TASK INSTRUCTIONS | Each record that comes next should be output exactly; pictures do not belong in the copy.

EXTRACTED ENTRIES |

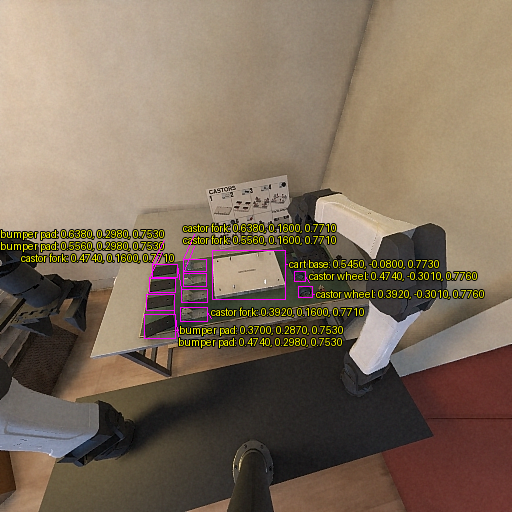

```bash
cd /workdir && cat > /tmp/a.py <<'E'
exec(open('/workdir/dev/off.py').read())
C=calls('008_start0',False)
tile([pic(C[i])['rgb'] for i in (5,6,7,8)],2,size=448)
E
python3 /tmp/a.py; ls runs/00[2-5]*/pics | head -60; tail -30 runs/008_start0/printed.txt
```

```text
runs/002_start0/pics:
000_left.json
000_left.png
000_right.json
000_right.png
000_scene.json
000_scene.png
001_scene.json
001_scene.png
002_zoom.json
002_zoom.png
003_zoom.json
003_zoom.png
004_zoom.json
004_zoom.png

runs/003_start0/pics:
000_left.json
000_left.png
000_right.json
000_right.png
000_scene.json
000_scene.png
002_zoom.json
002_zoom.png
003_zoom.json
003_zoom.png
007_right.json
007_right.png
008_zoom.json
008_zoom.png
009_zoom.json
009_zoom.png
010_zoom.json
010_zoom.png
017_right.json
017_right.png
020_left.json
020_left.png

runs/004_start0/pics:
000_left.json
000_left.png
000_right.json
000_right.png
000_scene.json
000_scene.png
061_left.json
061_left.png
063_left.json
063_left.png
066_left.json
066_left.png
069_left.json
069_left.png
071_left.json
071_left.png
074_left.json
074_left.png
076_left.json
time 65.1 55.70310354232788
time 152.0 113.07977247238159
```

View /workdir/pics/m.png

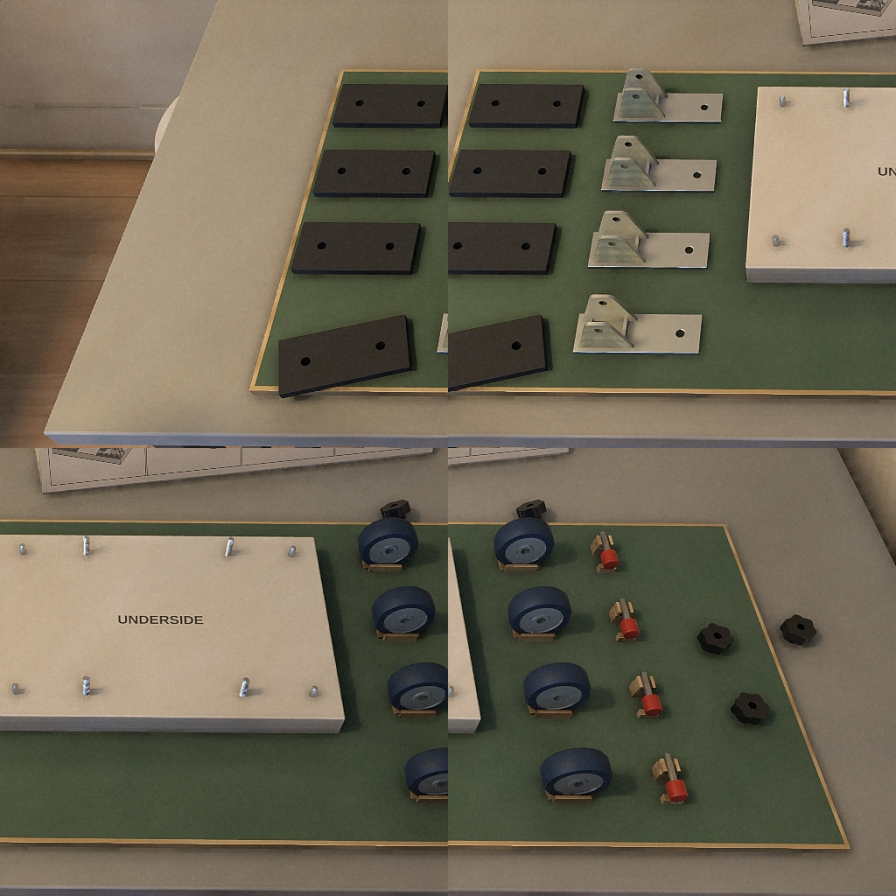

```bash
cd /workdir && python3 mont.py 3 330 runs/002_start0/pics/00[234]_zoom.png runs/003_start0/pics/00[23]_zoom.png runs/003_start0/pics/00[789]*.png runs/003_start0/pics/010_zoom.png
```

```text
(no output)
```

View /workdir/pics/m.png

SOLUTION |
```bash
cd /workdir && cat > /tmp/a.py <<'E'
exec(open('/workdir/dev/off.py').read())
C=calls('008_start0',False)
tile([pic(C[i])['rgb'] for i in (5,6,7,8)],2,size=448)
E
python3 /tmp/a.py; ls runs/00[2-5]*/pics | head -60; tail -30 runs/008_start0/printed.txt
```

```text
runs/002_start0/pics:
000_left.json
000_left.png
000_right.json
000_right.png
000_scene.json
000_scene.png
001_scene.json
001_scene.png
002_zoom.json
002_zoom.png
003_zoom.json
003_zoom.png
004_zoom.json
004_zoom.png

runs/003_start0/pics:
000_left.json
000_left.png
000_right.json
000_right.png
000_scene.json
000_scene.png
002_zoom.json
002_zoom.png
003_zoom.json
003_zoom.png
007_right.json
007_right.png
008_zoom.json
008_zoom.png
009_zoom.json
009_zoom.png
010_zoom.json
010_zoom.png
017_right.json
017_right.png
020_left.json
020_left.png

runs/004_start0/pics:
000_left.json
000_left.png
000_right.json
000_right.png
000_scene.json
000_scene.png
061_left.json
061_left.png
063_left.json
063_left.png
066_left.json
066_left.png
069_left.json
069_left.png
071_left.json
071_left.png
074_left.json
074_left.png
076_left.json
time 65.1 55.70310354232788
time 152.0 113.07977247238159
```

View /workdir/pics/m.png


```bash
cd /workdir && python3 mont.py 3 330 runs/002_start0/pics/00[234]_zoom.png runs/003_start0/pics/00[23]_zoom.png runs/003_start0/pics/00[789]*.png runs/003_start0/pics/010_zoom.png
```

```text
(no output)
```

View /workdir/pics/m.png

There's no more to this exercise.